ZEBET selbst wurde 1997 für die erfolgreiche Entwicklung des Embryonalen Stammzelltests - eines In-vitro-Embryotoxizitätstests - und für den erfolgreichen Abschluß einer internationalen Validierungsstudie von In-vitro-Phototoxizitätstests mit zwei renommierten, internationalen Forschungspreisen ausgezeichnet, dem "Russel and Burch Award" der Humane Society in den USA und dem Europäischen Tierschutzforschungspreis der Internationalen Stiftung zur Abschaffung der Tierversuche, FISEA, in Luxemburg.
5.5.3.1 Dokumentation und Information
Dokumentation
Die ZEBET-Datenbank wird in Abschnitt XV.6 ausführlich beschrieben.
Informationsdienst
Im Rahmen des Vollzuges des Tierschutzgesetzes nimmt ZEBET auf Anfragen von Länderbehörden zu Anträgen auf Genehmigung oder Anzeigen von Versuchsvorhaben gutachterlich Stellung und fertigt auf dem Wege der Amtshilfe in strittigen Fällen Gutachten an. Darüber hinaus beantwortet ZEBET auch Anfragen von Wissenschaftlern, Tierschutzbeauftragten und anderen Interessierten zur Anwendung von Ersatz- und Ergänzungsmethoden zu Tierversuchen. Außerdem ist ZEBET in die wissenschaftliche Begutachtung von nationalen und internationalen Forschungsprojekten und von Tierschutz-Forschungspreisen eingebunden, die die Entwicklung oder Validierung von Alternativmethoden zum Ziel haben. Die Beratung von Behörden bei der Erfüllung tierschutzrechtlicher Vorschriften besitzt für ZEBET die höchste Priorität.
ZEBET nutzt für den Informationsdienst
die eigene ZEBET-Datenbank über Ersatz- und Ergänzungsmethoden (siehe Abschnitt 6),
Berichte, Protokolle und Literatur, über die ZEBET aufgrund der Tätigkeit in nationalen und internationalen Validierungsprojekten, in Normenausschüssen und anderen Arbeitsgruppen verfügt,
Recherchen in nationalen und internationalen biomedizinischen Literatur- und Faktendatenbanken über DIMDI.
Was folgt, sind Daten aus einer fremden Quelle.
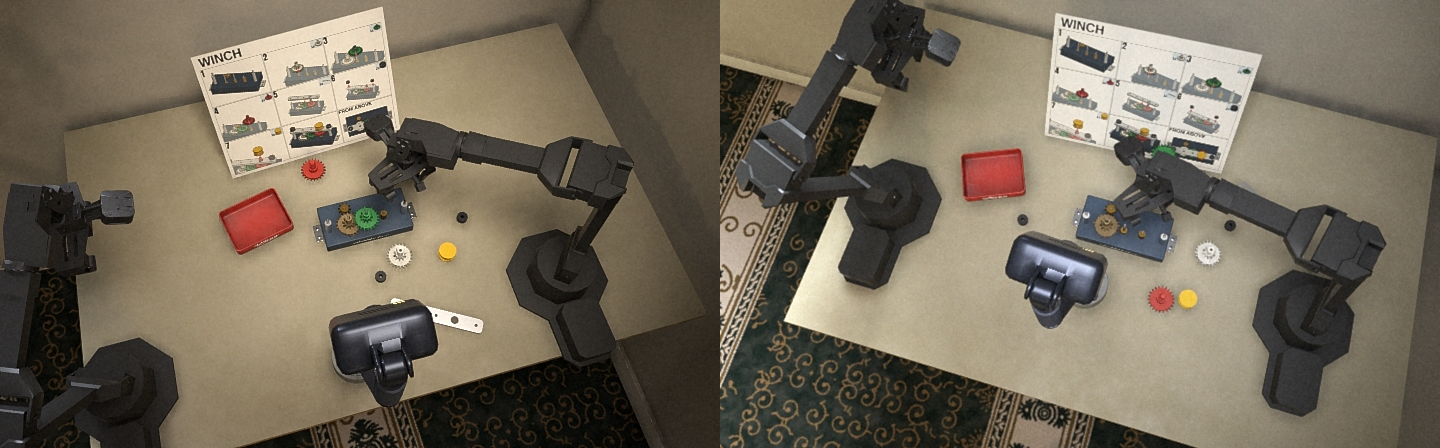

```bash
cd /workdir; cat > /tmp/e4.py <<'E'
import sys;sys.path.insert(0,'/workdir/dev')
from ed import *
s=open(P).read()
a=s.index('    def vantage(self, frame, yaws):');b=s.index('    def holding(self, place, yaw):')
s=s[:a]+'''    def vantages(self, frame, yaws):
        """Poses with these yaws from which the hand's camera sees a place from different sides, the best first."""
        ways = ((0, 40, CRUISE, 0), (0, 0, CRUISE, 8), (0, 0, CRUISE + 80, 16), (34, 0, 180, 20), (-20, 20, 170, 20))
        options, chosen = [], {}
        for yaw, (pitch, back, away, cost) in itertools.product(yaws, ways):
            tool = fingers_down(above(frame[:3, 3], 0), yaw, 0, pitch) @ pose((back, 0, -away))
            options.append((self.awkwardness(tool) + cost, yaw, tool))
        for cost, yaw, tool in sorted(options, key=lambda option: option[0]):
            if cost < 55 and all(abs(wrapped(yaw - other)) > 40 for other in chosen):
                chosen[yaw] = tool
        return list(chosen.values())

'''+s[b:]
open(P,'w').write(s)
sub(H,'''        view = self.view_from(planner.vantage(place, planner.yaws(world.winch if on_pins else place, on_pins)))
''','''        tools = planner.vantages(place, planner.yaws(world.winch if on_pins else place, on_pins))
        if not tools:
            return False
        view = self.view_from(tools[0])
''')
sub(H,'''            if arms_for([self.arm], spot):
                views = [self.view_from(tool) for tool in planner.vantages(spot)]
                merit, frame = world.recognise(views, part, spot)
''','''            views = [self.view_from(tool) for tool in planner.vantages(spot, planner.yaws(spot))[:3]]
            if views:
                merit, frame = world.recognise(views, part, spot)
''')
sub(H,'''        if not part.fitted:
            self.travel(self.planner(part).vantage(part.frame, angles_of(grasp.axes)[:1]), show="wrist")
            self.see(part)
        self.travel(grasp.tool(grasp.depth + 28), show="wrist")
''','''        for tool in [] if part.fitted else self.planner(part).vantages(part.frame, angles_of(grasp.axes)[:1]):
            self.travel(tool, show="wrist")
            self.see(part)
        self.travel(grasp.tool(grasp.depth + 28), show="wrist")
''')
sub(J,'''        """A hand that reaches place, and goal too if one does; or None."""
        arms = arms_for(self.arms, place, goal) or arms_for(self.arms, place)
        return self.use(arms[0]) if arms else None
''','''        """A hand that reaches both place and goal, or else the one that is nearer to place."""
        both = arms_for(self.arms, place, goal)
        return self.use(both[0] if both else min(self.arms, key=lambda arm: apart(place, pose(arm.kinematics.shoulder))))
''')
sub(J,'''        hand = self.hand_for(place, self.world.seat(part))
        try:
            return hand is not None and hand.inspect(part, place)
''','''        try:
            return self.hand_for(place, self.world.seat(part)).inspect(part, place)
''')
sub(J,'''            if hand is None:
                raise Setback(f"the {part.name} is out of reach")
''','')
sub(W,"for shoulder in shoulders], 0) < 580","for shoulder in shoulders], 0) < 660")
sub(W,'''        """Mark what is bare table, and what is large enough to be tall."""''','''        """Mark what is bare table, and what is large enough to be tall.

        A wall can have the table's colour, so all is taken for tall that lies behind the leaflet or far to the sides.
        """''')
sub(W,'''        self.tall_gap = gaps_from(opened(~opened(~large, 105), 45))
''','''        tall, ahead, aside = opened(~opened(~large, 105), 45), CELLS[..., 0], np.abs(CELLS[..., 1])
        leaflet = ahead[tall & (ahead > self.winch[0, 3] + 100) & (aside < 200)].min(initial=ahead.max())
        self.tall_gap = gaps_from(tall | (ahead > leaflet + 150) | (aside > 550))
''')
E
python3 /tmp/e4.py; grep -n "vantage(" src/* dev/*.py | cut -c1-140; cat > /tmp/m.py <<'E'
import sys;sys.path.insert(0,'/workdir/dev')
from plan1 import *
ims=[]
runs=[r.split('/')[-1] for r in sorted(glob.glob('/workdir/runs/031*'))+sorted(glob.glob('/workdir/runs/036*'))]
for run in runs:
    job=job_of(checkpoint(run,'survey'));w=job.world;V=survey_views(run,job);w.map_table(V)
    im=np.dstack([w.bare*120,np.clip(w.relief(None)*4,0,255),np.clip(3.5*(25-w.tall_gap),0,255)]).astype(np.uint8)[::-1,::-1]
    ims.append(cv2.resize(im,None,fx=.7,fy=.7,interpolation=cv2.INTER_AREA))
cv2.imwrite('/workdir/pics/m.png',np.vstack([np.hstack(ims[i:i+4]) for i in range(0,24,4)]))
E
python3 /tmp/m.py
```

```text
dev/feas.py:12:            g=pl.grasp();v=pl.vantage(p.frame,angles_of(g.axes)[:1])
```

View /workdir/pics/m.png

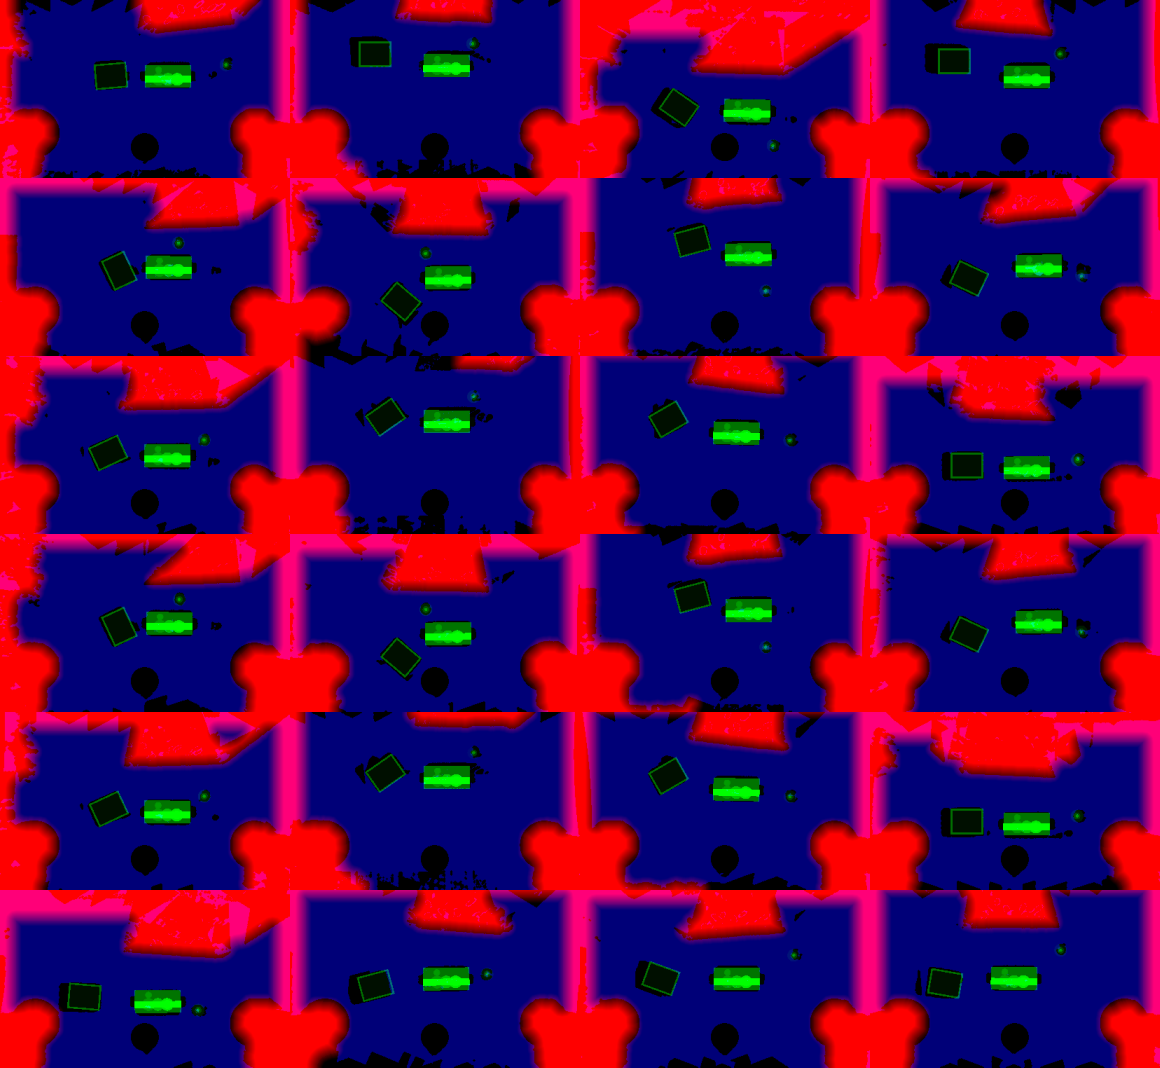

In der Zeit von 1990 bis 1998 wurden von ZEBET insgesamt 1.768 Anfragen beantwortet. Die Abbildung zeigt für 1998 die prozentualen Anteile einzelner Institutionen an den insgesamt 448 Anfragen. Die Hälfte der Anfragen kam aus der Industrie, von Universitäten und Forschungszentren, das heißt dem experimentellen Bereich. Die Anzahl der Anfragen von Laboratorien zu methodischen Details, die neue Methoden etablieren möchten, ist angestiegen. Der Grund für diese Entwicklung ist die zunehmende Anzahl von sicherheitstoxikologischen In-vitro-Prüfmethoden, deren experimentelle Validierung von ZEBET im Auftrag der EU koordiniert wurde.
Abbildung
5.5.3.2 Bewertung und Validierung
Empfehlungen zur Anwendung von Alternativmethoden für behördliche Zwecke
ZEBET beteiligt sich innerhalb der Nachfolgeinstitute des BGA bei der Vorbereitung neuer Rechtsvorschriften, bei denen die Tierversuchsproblematik berührt wird, durch Stellungnahmen und koordinierende Tätigkeiten (zum Beispiel Novellierungen der EU-Richtlinien für kosmetische Mittel, für Arzneimittel, für Biozide und beim Tierschutzgesetz).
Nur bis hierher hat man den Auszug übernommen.